Há um poderoso dilema pairando sobre o IPO da Uber, que acontecerá no próximo mês. Comprar uma ação significa apostar suas economias em uma empresa que faz receitas de US$ 21,5 mil a cada 60 segundos. Ao mesmo tempo, representa a aposta numa companhia que perdeu o equivalente a US$ 3,4 mil por minuto ao longo de 2018. A startup americana que mudou a definição a respeito de mobilidade no mundo fará a abertura de capital e a projeção é de que levante US$ 10 bilhões, o que será um dos 15 maiores IPOs da história — Alibaba, que fez US$ 21,8 bilhões em 2014, lidera o ranking.

De acordo com a história oficial da Uber, seus dois fundadores , Garrett Camp e Travis Kalanick, não conseguiam um táxi numa manhã de neve em dezembro de 2008, em Paris. Ali decidiram pensar um aplicativo, o UberCab, que seria lançado em São Francisco, EUA, quatro meses depois. De início, era para chamar carros de luxo. A primeira corrida foi feita em julho de 2009. Em dezembro de 2011, ao internacionalizar a operação e estrear em Paris, mudou o modo como pensamos a mobilidade.

O IPO da Uber contém esse componente inescapável. Uma empresa disruptiva de um lado, mas deficitária do outro.

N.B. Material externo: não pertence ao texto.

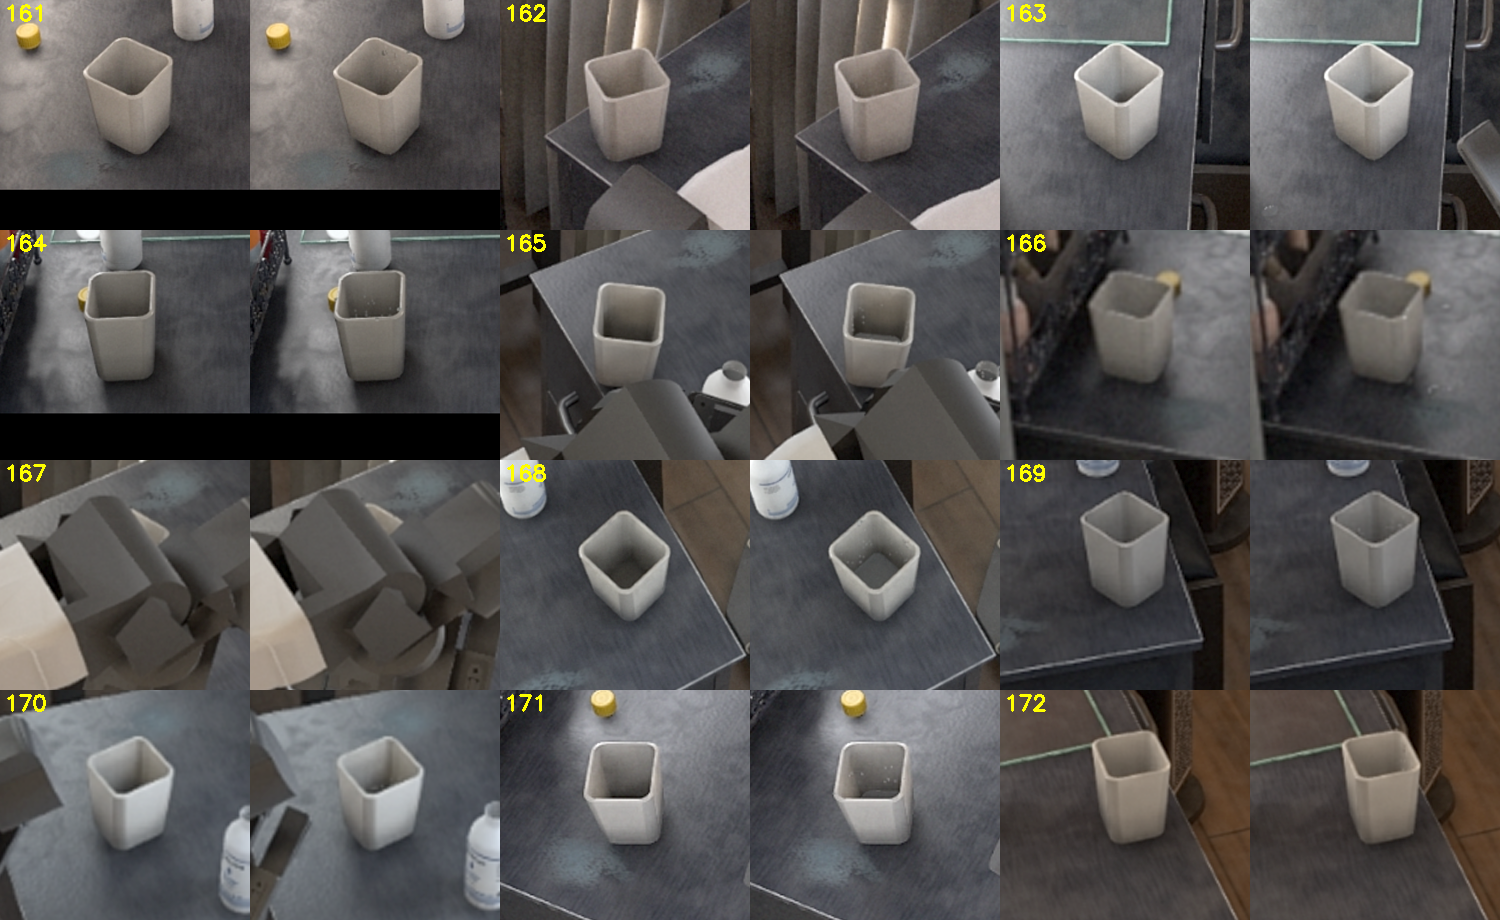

Espécie de Dr Jekyll e Mr Hyde da tecnologia. Seu faturamento anual foi de US$ 11,3 bilhões em 2018, 43% acima do ano anterior. Suas despesas, porém, somaram US$ 14,3 bilhões, 19% mais que em 2017. O prejuízo no ano passado bateu US$ 1,8 bilhão (a conta exclui outras despesas com aquisições e/ou vendas de ativos), bem abaixo dos US$ 4 bilhões de 2017. Receita ascendente com despesas e prejuízos descendentes são bom sinal. Mas não no curto prazo. Em carta a investidores, o CEO, Dana Khosrowshahi, não esconde isso. “Não vamos deixar de fazer sacrifícios financeiros de curto prazo quando vemos benefícios claros a longo prazo.”

O paradoxismo também se dá em terreno que envergonha a empresa. Por um lado, ela se tornou uma máquina de empregabilidade a pessoas de diferentes formações. Por outro, vive às voltas com casos de agressão sexual por parte de motoristas, relatos de assédio internamente, práticas de espionagem da concorrência e outros penduricalhos que culminaram, em 2017, com a saída de Kalanick do cargo de CEO.

Para adensar o cenário, a concorrência aumentou. Tanto a local (Lyft) quanto a global (Didi, que no Brasil opera como 99). Esta, aliás, é a maior no segmento, com 550 milhões de usuários e 30 milhões de corridas diárias — a Uber tem 75 milhões de usuários (22 milhões no Brasil, seu segundo maior mercado) e faz 15 milhões de corridas por dia. Concorrentes de peso exigem recursos contínuos. Além disso, os serviços são cada vez mais diversificados. Scooters, aluguel de bikes, carros autônomos, delivery de comida, tudo entra no radar. O que pede mais dinheiro.

Então, por que o IPO da Uber deve se tornar um dos maiores da história? Porque, entre outros motivos, estima-se que seu valor de mercado atinja US$ 100 bilhões. A Ford Motor Company vale um terço disso (US$ 37,1 bilhões), o que não deixa de ser irônico. Fundada em 1903, ela revolucionou a mobilidade ao introduzir, para a produção da série Ford T, a linha de montagem. Aí aparece uma startup 106 anos mais nova, que nem dá dinheiro, e é percebida como três vezes mais valiosa.